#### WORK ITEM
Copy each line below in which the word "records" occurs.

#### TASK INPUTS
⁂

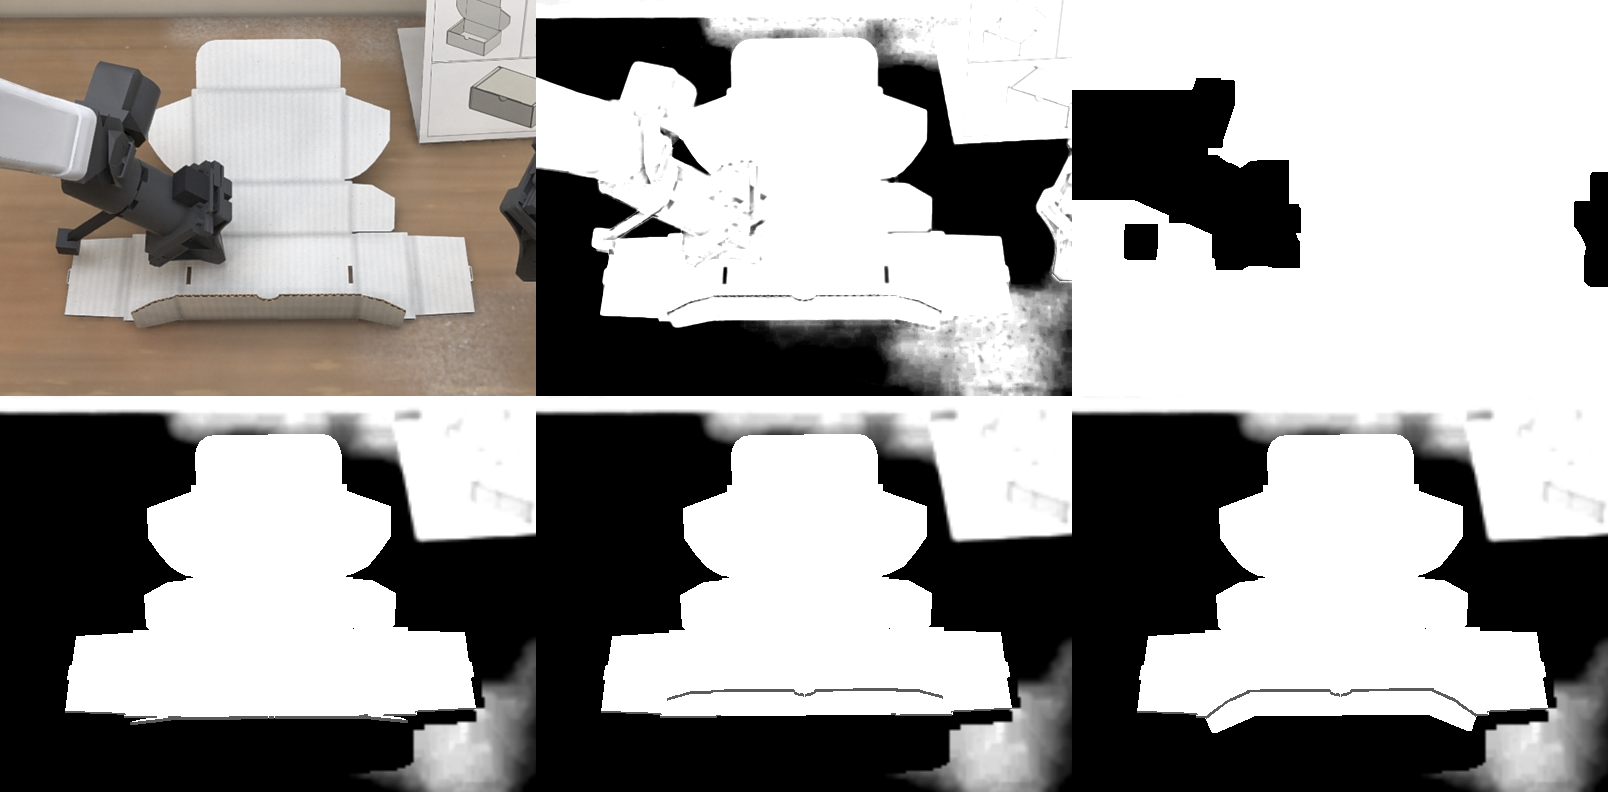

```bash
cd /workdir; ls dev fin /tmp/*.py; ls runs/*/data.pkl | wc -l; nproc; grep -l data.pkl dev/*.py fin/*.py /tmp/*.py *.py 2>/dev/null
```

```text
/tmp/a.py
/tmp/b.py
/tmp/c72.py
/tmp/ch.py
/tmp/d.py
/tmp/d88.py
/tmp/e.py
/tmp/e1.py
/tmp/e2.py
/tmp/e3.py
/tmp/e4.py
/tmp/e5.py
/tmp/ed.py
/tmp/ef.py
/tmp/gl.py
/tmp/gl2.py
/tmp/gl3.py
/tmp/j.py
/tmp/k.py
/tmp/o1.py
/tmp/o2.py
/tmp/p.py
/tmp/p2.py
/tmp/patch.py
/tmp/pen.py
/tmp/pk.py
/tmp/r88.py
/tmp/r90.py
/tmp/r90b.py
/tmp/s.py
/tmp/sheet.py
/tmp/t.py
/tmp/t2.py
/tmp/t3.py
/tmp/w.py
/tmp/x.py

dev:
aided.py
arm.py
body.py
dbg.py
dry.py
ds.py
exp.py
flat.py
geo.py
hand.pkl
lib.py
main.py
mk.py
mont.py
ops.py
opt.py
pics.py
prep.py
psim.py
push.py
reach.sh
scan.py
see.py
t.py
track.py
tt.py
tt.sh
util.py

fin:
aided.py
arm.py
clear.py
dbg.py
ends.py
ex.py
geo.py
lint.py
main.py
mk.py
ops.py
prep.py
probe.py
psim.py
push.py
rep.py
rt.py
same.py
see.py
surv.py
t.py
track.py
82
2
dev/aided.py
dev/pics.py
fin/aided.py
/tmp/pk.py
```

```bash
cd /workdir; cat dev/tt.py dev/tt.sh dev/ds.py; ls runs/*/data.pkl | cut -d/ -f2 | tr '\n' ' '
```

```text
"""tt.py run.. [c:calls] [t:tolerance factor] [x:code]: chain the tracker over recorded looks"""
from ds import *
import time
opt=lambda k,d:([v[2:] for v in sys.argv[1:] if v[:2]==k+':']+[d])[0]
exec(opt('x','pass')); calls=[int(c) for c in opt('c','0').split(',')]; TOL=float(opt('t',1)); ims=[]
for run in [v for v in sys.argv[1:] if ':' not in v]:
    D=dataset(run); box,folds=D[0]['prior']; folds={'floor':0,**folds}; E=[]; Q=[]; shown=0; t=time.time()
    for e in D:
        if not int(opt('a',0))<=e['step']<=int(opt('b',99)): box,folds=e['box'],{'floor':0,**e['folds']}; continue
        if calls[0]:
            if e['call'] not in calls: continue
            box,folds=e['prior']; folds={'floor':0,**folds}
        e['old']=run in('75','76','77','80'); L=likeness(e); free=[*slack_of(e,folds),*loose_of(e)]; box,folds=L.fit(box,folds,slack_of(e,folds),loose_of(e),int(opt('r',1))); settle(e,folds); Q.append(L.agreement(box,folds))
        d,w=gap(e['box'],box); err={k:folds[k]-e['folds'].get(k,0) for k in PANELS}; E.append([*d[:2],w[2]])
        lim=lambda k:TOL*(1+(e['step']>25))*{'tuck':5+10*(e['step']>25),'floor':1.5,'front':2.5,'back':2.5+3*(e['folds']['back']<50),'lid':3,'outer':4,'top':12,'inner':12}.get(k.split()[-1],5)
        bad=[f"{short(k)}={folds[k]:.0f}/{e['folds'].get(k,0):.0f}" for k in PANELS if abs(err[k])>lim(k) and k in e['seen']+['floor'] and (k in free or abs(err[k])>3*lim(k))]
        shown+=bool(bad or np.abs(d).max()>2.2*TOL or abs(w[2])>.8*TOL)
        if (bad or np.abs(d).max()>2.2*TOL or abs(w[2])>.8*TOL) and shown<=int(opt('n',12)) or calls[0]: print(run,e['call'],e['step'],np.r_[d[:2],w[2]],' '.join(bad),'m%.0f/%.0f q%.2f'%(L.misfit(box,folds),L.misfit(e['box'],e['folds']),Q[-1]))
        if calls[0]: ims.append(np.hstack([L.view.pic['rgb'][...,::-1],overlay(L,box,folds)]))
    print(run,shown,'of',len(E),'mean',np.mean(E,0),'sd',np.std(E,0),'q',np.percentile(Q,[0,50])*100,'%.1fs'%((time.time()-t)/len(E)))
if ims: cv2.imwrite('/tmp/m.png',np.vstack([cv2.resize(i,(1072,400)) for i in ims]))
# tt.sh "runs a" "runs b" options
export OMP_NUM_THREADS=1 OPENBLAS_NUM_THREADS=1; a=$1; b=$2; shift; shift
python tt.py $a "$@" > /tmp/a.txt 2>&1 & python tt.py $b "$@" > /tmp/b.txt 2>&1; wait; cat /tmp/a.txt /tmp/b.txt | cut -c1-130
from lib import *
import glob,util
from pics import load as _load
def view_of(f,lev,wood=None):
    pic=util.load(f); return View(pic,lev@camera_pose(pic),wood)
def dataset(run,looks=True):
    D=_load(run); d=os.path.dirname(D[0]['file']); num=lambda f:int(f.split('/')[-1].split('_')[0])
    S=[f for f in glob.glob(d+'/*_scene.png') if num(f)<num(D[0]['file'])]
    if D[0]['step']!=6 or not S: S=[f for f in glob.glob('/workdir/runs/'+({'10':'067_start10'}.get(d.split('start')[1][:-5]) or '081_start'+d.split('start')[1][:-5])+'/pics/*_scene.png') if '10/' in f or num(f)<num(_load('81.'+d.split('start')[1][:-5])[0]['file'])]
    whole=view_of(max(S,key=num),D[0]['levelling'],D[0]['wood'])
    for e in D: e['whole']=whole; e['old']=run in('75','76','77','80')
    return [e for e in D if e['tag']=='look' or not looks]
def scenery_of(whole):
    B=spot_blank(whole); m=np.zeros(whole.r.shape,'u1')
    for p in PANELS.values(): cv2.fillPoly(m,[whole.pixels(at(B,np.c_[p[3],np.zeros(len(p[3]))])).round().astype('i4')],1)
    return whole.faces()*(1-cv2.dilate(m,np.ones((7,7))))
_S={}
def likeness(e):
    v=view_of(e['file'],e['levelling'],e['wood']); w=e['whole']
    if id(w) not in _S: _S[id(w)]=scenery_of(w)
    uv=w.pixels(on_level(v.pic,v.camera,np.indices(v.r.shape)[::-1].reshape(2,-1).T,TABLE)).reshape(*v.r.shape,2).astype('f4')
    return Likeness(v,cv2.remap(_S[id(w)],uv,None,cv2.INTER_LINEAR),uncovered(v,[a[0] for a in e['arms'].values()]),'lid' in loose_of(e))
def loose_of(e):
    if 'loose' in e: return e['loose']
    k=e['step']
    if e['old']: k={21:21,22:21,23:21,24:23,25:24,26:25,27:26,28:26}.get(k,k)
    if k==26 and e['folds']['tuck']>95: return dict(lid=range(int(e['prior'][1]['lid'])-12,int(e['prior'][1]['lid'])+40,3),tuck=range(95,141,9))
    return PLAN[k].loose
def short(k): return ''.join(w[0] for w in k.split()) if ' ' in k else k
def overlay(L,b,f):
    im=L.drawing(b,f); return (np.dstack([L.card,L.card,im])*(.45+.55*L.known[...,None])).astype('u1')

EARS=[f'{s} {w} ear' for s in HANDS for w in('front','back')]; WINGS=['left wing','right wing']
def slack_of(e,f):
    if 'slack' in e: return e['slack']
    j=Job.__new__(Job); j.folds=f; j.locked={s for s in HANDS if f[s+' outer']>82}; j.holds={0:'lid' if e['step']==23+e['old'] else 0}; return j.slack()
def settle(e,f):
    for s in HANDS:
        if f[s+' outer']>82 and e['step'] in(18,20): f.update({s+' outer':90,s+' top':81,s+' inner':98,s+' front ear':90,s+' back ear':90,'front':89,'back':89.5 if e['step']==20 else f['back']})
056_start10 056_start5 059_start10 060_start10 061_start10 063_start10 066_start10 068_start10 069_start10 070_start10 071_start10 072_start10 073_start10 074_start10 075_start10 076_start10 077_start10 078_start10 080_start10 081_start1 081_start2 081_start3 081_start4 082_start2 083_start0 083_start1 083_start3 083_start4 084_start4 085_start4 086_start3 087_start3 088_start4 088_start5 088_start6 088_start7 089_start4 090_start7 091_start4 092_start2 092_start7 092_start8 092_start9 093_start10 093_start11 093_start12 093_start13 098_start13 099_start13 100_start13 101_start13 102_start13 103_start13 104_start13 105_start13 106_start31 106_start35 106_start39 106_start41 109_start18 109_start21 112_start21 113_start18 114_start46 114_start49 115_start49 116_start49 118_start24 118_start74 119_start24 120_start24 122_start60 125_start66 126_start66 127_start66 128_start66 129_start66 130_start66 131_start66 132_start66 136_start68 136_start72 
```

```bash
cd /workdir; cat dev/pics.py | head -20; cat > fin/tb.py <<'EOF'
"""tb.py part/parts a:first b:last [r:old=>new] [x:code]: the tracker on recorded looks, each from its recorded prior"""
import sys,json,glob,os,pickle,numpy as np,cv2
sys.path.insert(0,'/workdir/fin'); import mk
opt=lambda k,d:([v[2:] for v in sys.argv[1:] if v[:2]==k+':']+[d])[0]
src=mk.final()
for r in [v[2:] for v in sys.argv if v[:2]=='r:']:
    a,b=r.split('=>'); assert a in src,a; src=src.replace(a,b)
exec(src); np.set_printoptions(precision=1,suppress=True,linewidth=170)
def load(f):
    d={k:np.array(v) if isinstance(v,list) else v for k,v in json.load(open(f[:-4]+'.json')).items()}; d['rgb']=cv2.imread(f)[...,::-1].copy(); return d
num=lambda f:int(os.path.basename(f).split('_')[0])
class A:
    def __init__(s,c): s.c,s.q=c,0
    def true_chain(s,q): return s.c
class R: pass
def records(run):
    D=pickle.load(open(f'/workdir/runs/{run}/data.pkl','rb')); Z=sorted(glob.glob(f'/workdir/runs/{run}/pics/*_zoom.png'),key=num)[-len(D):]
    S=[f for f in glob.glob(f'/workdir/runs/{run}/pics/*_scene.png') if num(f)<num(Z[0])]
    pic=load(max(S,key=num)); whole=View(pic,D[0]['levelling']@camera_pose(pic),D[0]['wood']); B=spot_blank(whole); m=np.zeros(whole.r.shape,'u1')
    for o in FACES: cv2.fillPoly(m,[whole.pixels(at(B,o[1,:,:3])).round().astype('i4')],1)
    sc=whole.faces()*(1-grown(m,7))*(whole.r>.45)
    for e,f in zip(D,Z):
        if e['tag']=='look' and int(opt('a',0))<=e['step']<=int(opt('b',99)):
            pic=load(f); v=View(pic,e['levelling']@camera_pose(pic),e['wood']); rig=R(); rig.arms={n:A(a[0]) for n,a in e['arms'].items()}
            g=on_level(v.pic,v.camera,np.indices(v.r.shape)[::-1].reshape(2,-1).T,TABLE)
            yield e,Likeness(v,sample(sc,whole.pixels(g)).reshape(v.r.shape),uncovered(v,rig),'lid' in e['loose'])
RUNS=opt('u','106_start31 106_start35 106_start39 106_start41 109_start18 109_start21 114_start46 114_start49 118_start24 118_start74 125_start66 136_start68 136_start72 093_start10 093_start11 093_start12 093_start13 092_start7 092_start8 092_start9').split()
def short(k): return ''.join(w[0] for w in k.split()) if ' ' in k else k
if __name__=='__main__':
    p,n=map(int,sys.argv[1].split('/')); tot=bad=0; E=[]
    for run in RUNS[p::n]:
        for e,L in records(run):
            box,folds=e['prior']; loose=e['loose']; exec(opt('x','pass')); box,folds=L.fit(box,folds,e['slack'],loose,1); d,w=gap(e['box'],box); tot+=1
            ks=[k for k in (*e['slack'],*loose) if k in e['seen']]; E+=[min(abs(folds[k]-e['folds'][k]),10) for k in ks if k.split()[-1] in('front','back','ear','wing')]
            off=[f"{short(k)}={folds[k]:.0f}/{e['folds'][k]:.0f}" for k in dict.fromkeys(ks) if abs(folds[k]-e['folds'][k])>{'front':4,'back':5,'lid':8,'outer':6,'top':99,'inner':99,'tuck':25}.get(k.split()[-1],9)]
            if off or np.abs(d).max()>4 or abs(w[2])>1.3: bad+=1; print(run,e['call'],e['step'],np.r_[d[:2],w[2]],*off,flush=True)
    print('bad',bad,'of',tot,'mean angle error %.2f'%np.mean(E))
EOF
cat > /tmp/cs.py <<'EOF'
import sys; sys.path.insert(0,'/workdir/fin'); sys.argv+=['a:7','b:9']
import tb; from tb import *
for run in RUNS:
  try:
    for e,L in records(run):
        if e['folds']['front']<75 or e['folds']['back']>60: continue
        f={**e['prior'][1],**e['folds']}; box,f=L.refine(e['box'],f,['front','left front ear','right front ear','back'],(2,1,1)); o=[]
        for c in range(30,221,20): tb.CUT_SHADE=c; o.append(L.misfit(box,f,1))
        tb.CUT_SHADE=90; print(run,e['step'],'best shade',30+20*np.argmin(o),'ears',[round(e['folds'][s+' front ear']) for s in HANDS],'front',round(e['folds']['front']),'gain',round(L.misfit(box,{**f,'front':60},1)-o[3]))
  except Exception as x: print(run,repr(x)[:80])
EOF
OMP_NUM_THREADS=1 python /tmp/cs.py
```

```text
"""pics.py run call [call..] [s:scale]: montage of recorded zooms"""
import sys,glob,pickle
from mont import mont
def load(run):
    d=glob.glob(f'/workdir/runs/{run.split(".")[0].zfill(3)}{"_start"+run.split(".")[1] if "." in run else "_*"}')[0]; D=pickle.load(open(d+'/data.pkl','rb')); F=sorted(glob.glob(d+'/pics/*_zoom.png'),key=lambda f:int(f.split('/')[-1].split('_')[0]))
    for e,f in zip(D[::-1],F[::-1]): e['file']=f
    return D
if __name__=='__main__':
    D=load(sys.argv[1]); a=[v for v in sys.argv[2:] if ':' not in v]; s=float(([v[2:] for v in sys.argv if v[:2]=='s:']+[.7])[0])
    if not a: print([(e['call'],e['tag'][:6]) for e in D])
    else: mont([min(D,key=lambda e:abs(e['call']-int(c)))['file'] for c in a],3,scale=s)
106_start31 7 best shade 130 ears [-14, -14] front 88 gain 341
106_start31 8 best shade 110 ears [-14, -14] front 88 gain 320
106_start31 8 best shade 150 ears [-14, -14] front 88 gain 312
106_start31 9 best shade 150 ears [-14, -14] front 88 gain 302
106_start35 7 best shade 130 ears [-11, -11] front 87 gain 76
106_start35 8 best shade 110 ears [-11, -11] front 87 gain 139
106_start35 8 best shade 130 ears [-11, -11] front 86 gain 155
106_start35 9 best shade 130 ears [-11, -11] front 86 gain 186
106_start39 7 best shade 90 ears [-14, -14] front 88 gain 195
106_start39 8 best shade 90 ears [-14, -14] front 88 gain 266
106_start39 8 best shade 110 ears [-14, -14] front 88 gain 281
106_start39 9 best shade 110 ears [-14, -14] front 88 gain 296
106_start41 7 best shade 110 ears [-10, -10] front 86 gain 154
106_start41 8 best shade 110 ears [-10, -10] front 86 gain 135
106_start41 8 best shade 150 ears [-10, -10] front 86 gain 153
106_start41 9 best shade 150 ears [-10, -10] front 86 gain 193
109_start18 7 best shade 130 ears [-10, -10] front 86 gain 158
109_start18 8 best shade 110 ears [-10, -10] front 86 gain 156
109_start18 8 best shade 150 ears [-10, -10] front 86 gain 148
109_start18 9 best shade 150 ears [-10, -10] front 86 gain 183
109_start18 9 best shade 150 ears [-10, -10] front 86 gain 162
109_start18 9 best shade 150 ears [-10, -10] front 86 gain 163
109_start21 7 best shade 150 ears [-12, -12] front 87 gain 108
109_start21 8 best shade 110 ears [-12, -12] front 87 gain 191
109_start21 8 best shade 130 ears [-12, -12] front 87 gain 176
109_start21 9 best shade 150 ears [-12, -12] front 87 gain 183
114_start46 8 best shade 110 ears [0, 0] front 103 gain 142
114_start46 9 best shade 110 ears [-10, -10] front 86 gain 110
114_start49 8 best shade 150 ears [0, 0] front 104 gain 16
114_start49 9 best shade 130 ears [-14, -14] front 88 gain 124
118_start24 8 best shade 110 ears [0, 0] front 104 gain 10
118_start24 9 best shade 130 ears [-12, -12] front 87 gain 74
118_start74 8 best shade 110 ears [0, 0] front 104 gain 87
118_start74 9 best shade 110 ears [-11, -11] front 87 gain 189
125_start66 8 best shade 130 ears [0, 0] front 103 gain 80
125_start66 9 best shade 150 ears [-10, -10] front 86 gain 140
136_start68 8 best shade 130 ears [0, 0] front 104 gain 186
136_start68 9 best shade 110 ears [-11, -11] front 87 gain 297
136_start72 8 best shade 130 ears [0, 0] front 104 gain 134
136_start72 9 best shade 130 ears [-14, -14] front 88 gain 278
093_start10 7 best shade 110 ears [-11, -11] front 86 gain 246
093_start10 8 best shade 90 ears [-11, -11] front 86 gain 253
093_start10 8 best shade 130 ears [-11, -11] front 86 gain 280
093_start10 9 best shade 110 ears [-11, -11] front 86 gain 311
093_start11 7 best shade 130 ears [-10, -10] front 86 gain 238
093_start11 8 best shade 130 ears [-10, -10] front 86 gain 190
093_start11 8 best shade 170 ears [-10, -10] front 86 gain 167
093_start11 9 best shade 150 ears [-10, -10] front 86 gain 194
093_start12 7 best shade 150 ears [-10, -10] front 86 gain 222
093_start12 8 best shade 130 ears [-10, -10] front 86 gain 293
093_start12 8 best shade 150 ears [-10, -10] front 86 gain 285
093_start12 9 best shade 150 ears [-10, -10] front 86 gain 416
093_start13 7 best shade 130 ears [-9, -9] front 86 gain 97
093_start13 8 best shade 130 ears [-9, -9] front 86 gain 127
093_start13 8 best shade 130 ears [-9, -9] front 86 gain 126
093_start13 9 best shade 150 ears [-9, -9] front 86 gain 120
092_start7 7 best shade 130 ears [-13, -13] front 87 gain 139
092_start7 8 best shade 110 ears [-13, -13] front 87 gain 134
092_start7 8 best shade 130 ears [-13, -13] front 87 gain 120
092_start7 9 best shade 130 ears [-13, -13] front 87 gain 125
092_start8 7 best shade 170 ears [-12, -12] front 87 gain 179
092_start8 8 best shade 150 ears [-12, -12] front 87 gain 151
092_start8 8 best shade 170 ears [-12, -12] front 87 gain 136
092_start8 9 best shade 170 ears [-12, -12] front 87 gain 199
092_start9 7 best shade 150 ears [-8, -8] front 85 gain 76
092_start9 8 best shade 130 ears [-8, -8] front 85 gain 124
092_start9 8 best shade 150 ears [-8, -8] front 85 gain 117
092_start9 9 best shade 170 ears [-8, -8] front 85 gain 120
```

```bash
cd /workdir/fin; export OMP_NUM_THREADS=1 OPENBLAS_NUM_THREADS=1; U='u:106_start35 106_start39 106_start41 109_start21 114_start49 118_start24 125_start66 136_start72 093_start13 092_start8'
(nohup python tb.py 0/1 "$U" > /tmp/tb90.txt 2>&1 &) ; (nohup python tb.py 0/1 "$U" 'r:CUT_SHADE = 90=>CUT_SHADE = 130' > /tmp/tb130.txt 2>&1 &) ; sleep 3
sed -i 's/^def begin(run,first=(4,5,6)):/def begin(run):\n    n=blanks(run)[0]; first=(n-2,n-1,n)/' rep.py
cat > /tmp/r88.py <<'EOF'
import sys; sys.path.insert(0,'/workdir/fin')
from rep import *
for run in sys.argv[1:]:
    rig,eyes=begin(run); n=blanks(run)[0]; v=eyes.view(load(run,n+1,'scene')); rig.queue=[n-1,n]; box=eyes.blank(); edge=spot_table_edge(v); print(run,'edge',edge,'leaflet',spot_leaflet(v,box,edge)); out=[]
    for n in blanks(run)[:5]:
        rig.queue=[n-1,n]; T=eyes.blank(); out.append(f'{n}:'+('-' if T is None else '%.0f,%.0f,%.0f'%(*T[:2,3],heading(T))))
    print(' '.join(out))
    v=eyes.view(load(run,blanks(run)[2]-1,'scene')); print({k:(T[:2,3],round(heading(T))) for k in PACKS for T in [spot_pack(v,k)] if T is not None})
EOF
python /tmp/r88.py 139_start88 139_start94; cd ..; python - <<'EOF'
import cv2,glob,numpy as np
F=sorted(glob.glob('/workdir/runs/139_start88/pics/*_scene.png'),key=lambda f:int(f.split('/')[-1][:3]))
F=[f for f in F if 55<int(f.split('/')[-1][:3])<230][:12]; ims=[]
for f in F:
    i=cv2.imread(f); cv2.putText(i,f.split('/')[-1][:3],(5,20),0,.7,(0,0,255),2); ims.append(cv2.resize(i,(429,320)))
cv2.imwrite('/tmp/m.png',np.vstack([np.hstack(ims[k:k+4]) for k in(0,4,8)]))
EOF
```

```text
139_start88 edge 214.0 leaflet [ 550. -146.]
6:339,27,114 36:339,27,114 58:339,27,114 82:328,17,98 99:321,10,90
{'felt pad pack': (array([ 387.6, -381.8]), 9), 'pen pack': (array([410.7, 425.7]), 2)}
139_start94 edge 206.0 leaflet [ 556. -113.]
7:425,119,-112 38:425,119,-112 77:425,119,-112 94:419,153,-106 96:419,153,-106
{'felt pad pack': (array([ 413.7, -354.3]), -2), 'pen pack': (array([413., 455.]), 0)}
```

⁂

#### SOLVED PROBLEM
def records(run):
        for e,L in records(run):
    for e,L in records(run):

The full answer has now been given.